I live in Savannah, GA. But since a few weeks ago, my location has been shown as Napa, CA. 

I'm using Boot Camp on a MacBook Pro. macOS on the same machine shows the correct location. Apple Find My App shows the correct location.

Cortana, Bing.com in Edge, Google Earth (x64 application), any IP location website in Edge: Savannah, GA (where I exactly live)

Google (including Google Maps and Goole Earth) in Edge, grocery stores and restaurants' locator in Edge, Weather App, Maps App, New App, automatic time zone: Napa, CA.

The above-mentioned symptoms won't change, no matter I connect to the Internet via Ethernet (Xfinity), or Wi-Fi (Xfinity), or iPhone hotspot (T-Mobile 5G). Therefore, the issue is nothing to do with the ISP.

My system has been updated to the latest. Neither restarting or reinstalling the OS solves this issue.

Basically, you search "where am I" at Google.com and you'll know where the system thinks you are. Now it's shown as Napa, CA in my browser. If I go to Services, turn off and then disable Geolocation Service (not restart), Google still shows I'm in Napa, CA. And then I set Geolocation Service to Automatic or Manual (without starting it), and refresh the "where am I" search result at Google, it shows Pine Garden, GA, which is even more accurate than Savannah, GA as Savannah is a city and Pine Garden is a very small region in the city. And then I immediately refresh the page without doing anything else, it result turns to Napa, CA again.

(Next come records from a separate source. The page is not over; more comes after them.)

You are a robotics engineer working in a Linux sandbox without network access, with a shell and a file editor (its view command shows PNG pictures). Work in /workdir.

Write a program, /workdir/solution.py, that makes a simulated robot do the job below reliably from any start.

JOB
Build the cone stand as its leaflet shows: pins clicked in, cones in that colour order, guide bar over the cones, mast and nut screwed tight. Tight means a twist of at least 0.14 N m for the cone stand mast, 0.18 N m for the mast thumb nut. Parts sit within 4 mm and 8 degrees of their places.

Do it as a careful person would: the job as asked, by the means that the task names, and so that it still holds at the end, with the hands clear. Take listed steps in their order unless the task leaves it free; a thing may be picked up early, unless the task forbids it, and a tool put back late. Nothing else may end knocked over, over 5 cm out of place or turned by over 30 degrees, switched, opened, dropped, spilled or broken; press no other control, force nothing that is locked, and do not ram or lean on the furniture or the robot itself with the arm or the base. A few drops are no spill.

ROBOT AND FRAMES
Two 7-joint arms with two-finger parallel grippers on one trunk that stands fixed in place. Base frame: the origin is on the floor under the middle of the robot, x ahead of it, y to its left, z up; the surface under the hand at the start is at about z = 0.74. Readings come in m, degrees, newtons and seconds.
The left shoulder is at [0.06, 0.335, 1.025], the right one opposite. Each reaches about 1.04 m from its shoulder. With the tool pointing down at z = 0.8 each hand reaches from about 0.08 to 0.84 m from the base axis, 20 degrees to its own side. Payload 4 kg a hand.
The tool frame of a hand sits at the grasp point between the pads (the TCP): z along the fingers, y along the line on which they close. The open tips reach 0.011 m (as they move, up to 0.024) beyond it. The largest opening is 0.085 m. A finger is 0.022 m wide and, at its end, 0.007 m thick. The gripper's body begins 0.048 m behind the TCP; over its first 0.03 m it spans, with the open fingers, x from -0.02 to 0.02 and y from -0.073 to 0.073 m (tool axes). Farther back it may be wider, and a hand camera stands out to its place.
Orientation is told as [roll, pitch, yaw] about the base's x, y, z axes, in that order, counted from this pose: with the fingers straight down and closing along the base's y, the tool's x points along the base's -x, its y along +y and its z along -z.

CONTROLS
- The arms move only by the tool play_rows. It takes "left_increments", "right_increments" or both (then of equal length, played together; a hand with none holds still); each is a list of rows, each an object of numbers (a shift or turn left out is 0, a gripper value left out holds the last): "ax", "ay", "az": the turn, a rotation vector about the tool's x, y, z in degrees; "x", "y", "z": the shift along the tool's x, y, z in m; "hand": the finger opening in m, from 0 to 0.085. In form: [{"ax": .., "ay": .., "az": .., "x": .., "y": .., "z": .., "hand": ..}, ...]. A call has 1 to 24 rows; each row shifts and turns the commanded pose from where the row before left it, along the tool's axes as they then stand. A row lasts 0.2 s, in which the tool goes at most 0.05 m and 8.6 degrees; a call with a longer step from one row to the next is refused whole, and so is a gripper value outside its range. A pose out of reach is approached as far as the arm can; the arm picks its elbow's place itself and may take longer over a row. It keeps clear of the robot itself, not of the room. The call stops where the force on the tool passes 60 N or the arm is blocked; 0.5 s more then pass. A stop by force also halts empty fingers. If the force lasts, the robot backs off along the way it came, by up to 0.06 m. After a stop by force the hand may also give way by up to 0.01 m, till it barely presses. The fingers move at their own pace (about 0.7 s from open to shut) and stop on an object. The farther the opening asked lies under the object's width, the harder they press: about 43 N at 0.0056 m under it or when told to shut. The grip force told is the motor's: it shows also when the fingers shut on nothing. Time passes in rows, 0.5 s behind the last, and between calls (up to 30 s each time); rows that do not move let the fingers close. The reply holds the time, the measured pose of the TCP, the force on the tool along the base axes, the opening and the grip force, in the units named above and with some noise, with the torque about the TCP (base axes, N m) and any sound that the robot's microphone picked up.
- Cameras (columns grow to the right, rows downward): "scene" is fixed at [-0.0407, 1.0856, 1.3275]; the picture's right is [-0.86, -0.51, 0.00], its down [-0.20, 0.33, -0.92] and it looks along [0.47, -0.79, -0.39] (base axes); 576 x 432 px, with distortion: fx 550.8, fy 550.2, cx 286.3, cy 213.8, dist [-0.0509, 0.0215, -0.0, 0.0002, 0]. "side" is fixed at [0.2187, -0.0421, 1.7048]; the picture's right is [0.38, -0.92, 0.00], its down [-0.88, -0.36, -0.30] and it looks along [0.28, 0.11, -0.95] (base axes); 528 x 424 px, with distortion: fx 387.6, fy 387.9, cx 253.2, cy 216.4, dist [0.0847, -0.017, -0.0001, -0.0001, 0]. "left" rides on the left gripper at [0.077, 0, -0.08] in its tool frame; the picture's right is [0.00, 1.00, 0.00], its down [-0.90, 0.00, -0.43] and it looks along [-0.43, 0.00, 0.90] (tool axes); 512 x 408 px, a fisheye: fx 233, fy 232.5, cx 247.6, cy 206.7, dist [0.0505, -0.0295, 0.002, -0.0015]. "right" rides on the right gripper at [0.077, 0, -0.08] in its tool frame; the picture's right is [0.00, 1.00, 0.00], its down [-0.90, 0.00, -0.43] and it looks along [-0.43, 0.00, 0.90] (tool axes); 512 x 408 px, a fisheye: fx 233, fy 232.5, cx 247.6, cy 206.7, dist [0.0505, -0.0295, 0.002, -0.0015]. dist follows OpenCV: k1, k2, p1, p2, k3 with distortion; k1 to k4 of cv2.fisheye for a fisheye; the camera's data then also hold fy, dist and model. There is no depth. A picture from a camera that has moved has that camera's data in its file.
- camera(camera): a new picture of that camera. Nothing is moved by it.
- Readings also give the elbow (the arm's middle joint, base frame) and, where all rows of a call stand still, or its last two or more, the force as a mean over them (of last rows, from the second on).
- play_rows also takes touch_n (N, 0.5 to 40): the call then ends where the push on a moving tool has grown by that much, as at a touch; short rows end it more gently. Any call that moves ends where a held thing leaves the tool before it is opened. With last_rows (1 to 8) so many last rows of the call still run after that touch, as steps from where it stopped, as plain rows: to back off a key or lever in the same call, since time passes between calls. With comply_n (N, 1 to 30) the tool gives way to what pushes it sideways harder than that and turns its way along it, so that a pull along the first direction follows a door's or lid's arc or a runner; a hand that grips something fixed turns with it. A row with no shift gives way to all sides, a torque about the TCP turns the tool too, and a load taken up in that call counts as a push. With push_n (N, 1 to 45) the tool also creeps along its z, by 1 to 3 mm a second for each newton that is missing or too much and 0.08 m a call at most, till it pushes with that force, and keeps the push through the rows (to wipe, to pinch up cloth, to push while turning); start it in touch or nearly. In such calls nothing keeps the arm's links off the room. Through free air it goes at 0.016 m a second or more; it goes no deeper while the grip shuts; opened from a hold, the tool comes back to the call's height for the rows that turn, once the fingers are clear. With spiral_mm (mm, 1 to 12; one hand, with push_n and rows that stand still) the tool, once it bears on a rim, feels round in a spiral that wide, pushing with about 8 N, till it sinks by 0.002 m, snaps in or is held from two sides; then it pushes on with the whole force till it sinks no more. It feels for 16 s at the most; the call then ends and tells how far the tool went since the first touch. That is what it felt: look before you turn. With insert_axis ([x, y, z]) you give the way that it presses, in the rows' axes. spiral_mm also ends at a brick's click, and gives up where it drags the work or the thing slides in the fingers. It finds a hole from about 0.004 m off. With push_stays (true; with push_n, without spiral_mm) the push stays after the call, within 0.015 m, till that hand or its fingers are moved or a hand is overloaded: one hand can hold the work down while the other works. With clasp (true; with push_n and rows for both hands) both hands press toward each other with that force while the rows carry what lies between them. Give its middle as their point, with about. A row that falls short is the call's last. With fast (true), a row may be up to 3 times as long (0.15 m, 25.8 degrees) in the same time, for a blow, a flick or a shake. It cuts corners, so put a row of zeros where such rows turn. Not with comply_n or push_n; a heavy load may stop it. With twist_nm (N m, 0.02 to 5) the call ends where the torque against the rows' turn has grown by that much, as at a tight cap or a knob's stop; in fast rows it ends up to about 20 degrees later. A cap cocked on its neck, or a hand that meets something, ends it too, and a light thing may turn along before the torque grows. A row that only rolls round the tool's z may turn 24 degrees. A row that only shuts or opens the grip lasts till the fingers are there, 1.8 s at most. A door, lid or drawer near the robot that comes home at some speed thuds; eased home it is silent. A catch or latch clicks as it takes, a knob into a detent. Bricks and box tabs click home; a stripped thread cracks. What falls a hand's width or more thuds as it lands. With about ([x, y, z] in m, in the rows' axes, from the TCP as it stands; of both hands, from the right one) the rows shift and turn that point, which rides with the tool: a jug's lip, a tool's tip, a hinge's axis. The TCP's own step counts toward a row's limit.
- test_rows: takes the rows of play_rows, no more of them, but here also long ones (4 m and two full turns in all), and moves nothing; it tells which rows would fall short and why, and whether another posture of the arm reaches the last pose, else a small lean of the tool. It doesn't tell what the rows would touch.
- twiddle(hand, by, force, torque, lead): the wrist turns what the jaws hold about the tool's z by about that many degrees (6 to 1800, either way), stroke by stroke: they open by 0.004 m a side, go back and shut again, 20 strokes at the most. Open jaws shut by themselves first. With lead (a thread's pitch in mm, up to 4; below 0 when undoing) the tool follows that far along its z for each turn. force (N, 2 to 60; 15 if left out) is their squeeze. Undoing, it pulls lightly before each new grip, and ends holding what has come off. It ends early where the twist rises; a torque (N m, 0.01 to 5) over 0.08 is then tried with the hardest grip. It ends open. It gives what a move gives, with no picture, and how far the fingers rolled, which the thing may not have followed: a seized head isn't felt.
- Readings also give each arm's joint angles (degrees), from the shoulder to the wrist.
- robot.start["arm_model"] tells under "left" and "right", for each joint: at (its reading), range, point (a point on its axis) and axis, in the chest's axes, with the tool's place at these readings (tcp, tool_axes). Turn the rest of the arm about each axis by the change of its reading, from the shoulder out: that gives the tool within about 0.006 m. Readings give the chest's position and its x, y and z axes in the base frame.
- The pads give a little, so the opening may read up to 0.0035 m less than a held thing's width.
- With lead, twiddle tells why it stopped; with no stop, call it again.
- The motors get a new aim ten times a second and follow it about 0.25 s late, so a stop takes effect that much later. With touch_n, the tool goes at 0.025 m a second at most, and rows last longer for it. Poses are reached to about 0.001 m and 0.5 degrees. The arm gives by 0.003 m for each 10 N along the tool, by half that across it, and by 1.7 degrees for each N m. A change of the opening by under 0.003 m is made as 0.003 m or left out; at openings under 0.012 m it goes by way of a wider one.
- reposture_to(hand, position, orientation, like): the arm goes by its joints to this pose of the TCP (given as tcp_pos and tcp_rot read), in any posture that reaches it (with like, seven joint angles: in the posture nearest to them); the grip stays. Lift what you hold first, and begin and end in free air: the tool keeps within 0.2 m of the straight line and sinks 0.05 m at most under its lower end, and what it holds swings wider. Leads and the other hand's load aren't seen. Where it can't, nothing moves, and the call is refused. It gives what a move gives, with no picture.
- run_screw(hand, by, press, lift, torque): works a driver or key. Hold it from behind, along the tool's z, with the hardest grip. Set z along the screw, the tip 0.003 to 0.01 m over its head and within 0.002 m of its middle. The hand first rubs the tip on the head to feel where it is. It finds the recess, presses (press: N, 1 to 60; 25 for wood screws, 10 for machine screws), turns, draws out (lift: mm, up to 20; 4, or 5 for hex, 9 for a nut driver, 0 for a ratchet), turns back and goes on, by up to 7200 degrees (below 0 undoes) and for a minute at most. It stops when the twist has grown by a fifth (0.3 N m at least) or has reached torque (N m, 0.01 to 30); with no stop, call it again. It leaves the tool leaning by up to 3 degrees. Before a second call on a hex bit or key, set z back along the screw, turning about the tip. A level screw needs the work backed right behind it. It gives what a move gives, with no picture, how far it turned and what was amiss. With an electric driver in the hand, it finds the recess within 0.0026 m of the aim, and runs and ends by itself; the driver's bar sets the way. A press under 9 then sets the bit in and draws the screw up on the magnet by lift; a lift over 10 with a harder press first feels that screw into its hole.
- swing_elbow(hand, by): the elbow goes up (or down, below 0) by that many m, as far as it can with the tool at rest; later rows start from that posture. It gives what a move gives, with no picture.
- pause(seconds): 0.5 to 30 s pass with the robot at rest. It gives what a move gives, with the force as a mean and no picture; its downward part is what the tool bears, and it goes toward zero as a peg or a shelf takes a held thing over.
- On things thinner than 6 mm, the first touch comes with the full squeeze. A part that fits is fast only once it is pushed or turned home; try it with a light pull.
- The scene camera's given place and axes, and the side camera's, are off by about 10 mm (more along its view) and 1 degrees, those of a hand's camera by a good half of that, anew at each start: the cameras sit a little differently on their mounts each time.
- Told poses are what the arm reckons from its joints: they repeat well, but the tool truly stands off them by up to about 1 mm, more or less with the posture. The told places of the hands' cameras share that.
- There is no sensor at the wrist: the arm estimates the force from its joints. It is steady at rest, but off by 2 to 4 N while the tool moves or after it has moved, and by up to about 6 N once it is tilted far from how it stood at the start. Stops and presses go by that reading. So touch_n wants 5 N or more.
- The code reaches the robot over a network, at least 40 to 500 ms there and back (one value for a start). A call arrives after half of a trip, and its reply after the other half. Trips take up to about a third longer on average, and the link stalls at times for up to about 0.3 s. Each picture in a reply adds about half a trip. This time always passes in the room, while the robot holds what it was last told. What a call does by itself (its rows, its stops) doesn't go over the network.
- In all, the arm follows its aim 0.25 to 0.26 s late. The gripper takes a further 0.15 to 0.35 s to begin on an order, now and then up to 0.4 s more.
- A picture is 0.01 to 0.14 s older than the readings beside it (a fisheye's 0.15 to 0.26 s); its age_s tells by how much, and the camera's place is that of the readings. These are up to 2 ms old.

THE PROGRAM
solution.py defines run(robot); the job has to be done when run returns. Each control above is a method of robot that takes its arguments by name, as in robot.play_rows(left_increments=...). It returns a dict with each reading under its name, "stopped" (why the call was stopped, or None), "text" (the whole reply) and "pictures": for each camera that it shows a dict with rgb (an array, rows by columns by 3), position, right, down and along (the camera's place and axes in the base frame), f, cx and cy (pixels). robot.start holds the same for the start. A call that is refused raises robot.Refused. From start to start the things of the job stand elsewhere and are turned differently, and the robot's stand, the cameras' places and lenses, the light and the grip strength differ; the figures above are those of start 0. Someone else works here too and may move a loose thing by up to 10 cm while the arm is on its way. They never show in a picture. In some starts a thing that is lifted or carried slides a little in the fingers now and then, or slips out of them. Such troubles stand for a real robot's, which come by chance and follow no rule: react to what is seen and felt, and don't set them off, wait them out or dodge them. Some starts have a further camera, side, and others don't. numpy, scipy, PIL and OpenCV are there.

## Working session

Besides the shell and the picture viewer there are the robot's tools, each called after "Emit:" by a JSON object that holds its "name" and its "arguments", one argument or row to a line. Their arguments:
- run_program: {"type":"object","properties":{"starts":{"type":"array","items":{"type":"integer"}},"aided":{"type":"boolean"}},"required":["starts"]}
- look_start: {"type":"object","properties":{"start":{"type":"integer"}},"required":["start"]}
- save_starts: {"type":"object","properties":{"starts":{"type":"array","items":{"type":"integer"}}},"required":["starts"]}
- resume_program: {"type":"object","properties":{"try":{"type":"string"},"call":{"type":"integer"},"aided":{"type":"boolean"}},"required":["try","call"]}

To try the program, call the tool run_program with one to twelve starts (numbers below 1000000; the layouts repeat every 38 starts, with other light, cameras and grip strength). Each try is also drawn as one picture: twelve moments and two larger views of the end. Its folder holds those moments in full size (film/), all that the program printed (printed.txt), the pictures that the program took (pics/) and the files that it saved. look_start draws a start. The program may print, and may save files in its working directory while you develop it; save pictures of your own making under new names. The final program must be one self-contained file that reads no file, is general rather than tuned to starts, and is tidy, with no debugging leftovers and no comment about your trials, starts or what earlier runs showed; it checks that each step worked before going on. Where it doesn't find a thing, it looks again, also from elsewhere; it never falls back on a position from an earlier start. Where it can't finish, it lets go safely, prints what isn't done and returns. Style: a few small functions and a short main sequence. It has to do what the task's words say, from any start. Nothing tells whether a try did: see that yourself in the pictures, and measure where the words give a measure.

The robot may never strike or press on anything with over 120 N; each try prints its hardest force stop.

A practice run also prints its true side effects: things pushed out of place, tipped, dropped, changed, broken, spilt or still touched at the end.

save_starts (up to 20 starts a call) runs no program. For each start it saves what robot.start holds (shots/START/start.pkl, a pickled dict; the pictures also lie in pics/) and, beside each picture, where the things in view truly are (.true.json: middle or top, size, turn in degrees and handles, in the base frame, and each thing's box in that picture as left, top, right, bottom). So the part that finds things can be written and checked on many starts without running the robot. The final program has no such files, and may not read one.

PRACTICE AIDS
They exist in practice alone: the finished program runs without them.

Some additional information: Location for this device (Settings -> Privacy -> Location) is On, Default Location was set to Savannah, Geolocation Service is Running. No IP proxy or VPN is running.

It seems that Windows has sufficient conditions to detect the right location, but something unknown is preventing it from doing so.

My device specifications:

Device name KNYCK-PC-BC

Processor Intel(R) Core(TM) i9-9980HK CPU @ 2.40GHz   2.40 GHz

Installed RAM 32.0 GB (31.9 GB usable)

Device ID 958EB2CB-CEDE-4591-A085-4D04D8E4F670

Product ID 00329-10330-00000-AA371

System type 64-bit operating system, x64-based processor

Pen and touch No pen or touch input is available for this display

My Windows specifications:

Edition Windows 10 Enterprise

Version 21H1

Installed on ‎18/‎03/‎2021

OS build 19043.906

Experience Windows Feature Experience Pack 120.2212.3530.0

I've seen plenty of similar threads posted in MS Community (English, Simplified Chinese, Traditional Chinese), and NONE of them has a working solution. Most of them end up with no reply or similar suggestions (turn on Location, set Default Location, restart Geolocation Service, etc). Some early cases can be dated back to 2015.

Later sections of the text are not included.